A quand les créations d'emploi à la hauteur des besoins économiques,
sociaux et culturels d'un pays ? Or les investissements des pays
extérieurs soit se font rares soit se font au détriment des pays
d'accueil. Et les personnes formées vont monnayer leurs compétences
à l'étranger faute d'emploi et de rémunération à la hauteur de
leur qualification dans leur propre pays.
Enfin
les NTIC, qui devraient être un facteur de démocratisation de
l'enseignement, tendent à renforcer les inégalités entre les quelques
privilégiés qui y ont accès et tous les autres, favorisant la
fuite des cerveaux vers les pays riches.
Afin
d'assurer une éducation de qualité pour tous tout au long de la
vie, il faut un financement de l'éducation publique d'au moins
6 % du PIB, ce qui peut se réaliser :
-
par la
fin des plans d'ajustements structurels et de leurs substituts
-
par l'adoption
d'une taxe sur les transactions financières
-
par l'annulation
de la dette extérieure de nombreux pays, l'utilisation des fonds
dégagés pour l'éducation et le contrôle de l'usage de ces fonds
-
par une
augmentation de l'aide internationale au développement qui devrait
atteindre
0,7 % du PIB.
-
par l'élimination
progressive mais définitive du travail des enfants
Exigeons
aussi que les services d'éducation, de culture et de santé ne
soient pas traités comme des produits commercialisables (aujourd'hui
l'éducation représente un marché de mille milliards de dollars
!).

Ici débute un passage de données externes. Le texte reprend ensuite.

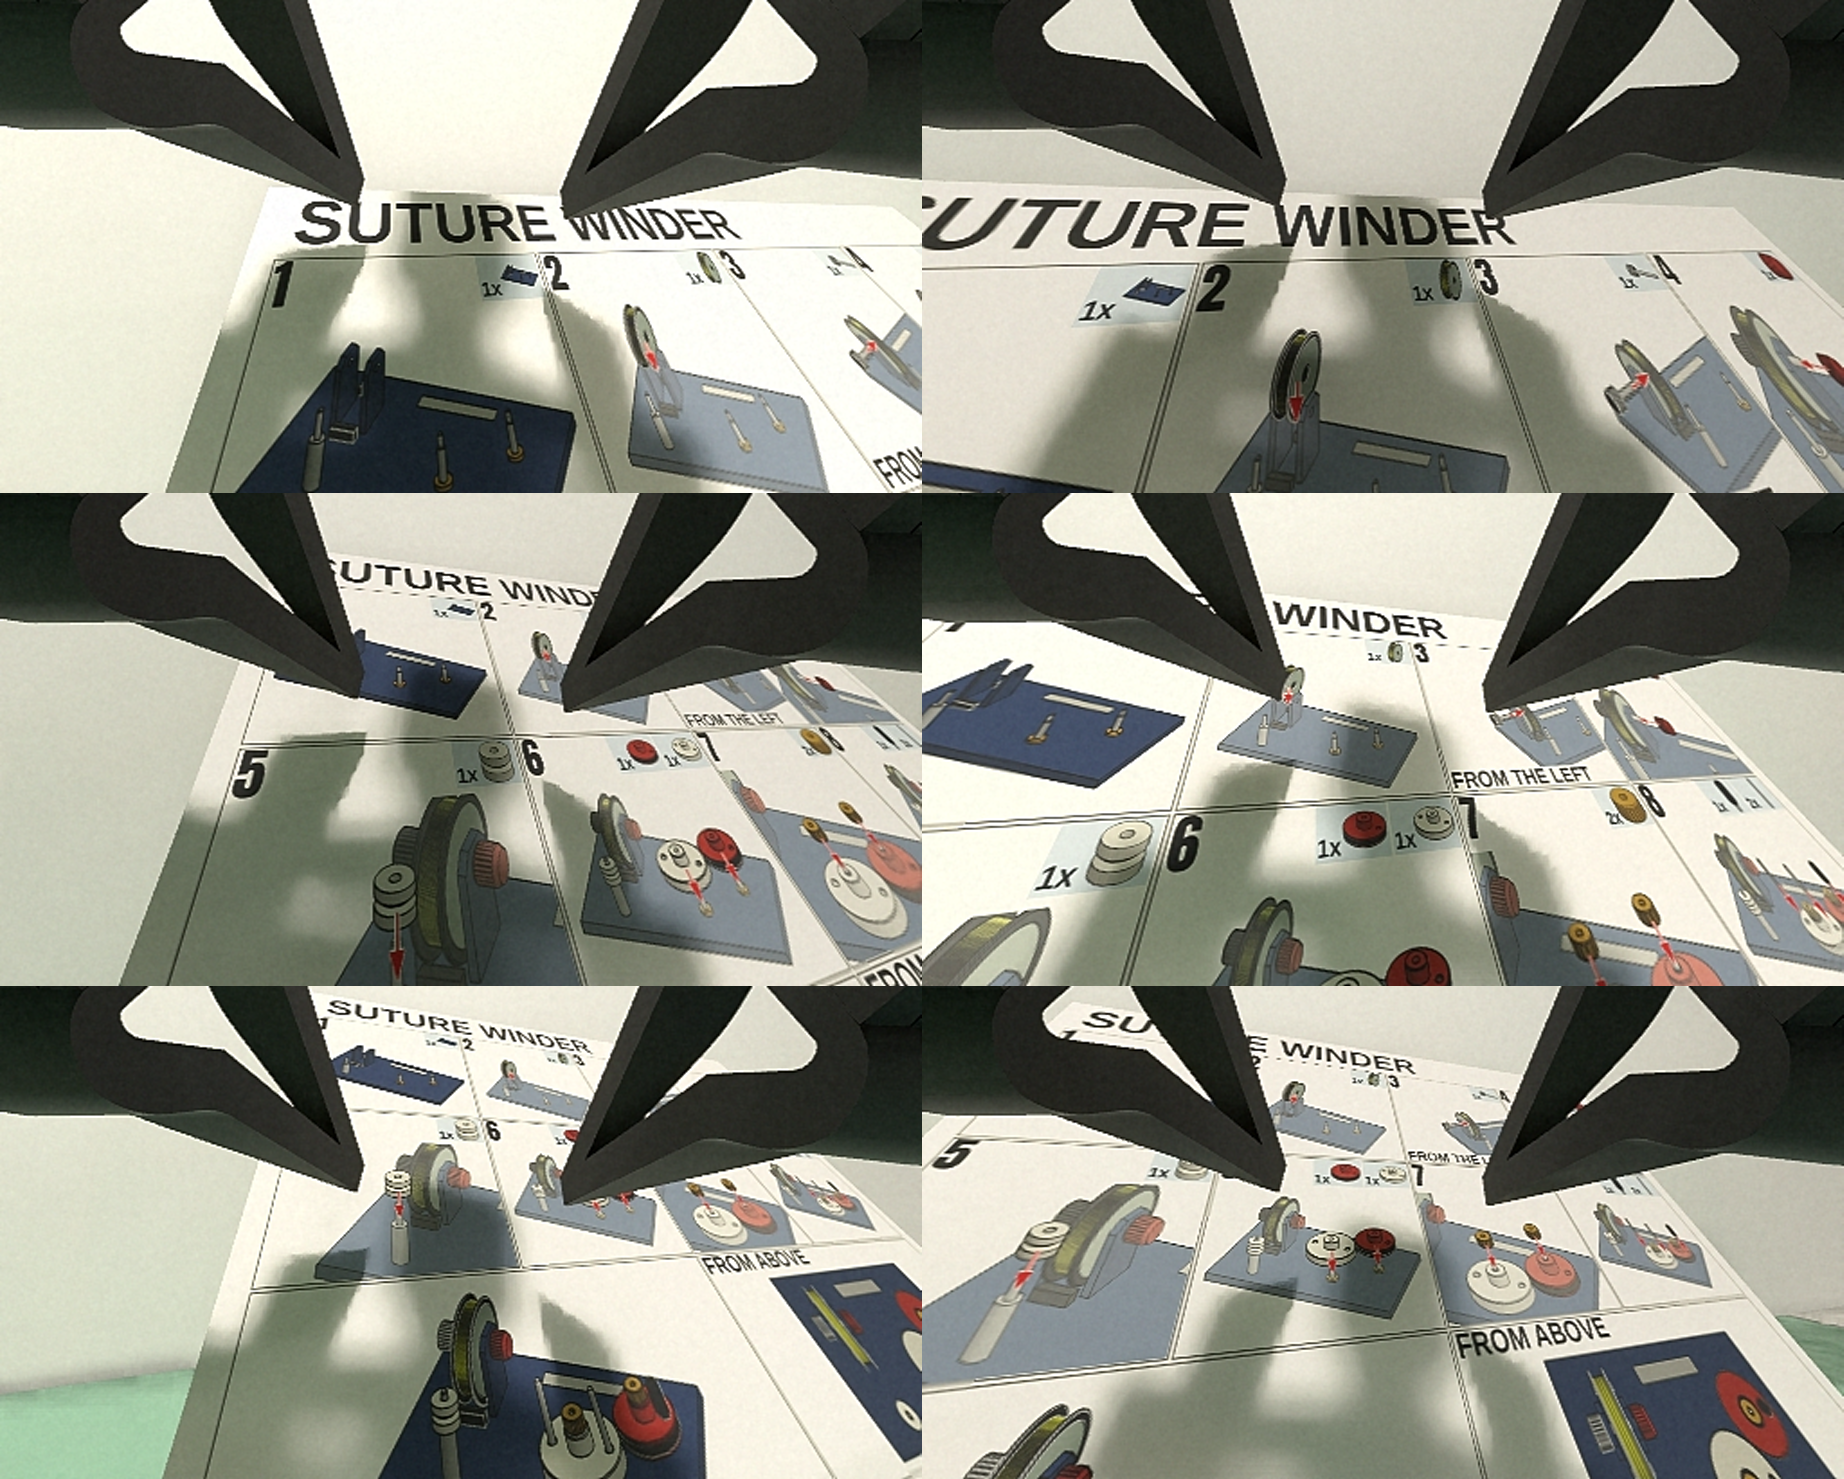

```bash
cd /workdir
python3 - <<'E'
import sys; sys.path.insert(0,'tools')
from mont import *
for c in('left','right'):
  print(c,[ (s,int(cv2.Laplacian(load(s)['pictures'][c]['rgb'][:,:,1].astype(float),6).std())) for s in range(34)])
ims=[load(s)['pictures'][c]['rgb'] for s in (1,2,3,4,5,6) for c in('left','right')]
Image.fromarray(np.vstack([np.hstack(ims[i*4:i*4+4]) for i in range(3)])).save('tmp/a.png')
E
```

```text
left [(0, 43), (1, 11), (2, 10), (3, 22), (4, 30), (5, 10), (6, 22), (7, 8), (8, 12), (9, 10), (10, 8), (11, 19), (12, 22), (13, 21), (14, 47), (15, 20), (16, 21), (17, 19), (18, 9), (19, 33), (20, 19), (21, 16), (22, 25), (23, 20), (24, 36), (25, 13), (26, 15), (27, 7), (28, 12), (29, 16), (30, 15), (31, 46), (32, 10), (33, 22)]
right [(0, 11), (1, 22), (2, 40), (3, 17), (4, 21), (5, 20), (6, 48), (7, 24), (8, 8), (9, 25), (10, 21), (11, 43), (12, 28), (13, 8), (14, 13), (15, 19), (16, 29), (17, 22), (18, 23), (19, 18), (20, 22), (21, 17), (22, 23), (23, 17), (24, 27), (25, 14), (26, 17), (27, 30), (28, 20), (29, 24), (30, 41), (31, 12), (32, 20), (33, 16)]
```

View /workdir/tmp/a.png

En tant que services publics ils ne devraient pas être soumis
à la loi du marché mais devraient être encadrés par les Etats
qui assurent une fourniture juste de tels services pour tous :
disposer de ces services fait partie des droits humains essentiels
: il faut imposer une exclusion totale de l'éducation du cadre
d'application de l'AGCS.
Toutes
ces mesures permettraient de créer suffisamment d'écoles, de les
entretenir, de les fournir en matériel suffisant, de créer suffisamment
de postes d'enseignants et de personnel d'éducation qualifiés
et justement rémunérés, gage d'une éducation de qualité vraiment
formatrice. L'école doit aider à l'intégration tout en reconnaissant
la diversité culturelle, elle doit veiller à l'égalité entre garçons
et filles et doit être capable d'être en prise directe avec le
milieu, de façon à ce que les familles reconnaissent plus aisément
le besoin d 'école pour leurs enfants. Elle doit recevoir les
moyens de développer égalitairement l'accès aux NTIC.
Exigeons
des gouvernements qu'ils rédigent des plans d'action nationaux
à partir d'un processus vraiment participatif, représentatif et
transparent conformément aux promesses faites à Dakar, afin de
réussir l'EPT d'ici 2015.
Favorisons
partout des mouvements citoyens veillant à la mise en œuvre de
ces plans en collaboration avec toutes les initiatives prises
en ce sens, afin d'améliorer l'accessibilité aux différents niveaux
d'éducation, de réduction des inégalités et de financement équitable.
Luttons
contre une conception purement marchande de l'éducation telle
qu'elle est développée par la Banque Mondiale et l'Organisation
Mondiale du Commerce.
Nous,
syndicats d'enseignants et de personnels de l'éducation, ONG,
composantes de la société civile, profitons de ce rendez-vous
exceptionnel pour mettre en synergie nos forces et nos idées.
Les gouvernements doivent élargir l'accès à l'éducation préscolaire
et aux services de la petite enfance, offrir une éducation de
base obligatoire d'au moins 9 ans. Il y a nécessité d'un enseignement
supérieur public gratuit et de qualité, et d'un secteur de recherche
au service du développement de la société. Trouvons des moyens
efficaces de mobiliser et d'agir pour faire pression sur les organismes
internationaux et sur les gouvernements, afin de faire passer
dans les faits, de concrétiser ce bel objectif qu'est le droit
à l'éducation pour tous, droit inaliénable comme tous les autres
droits énoncés dans la Déclaration de 1948.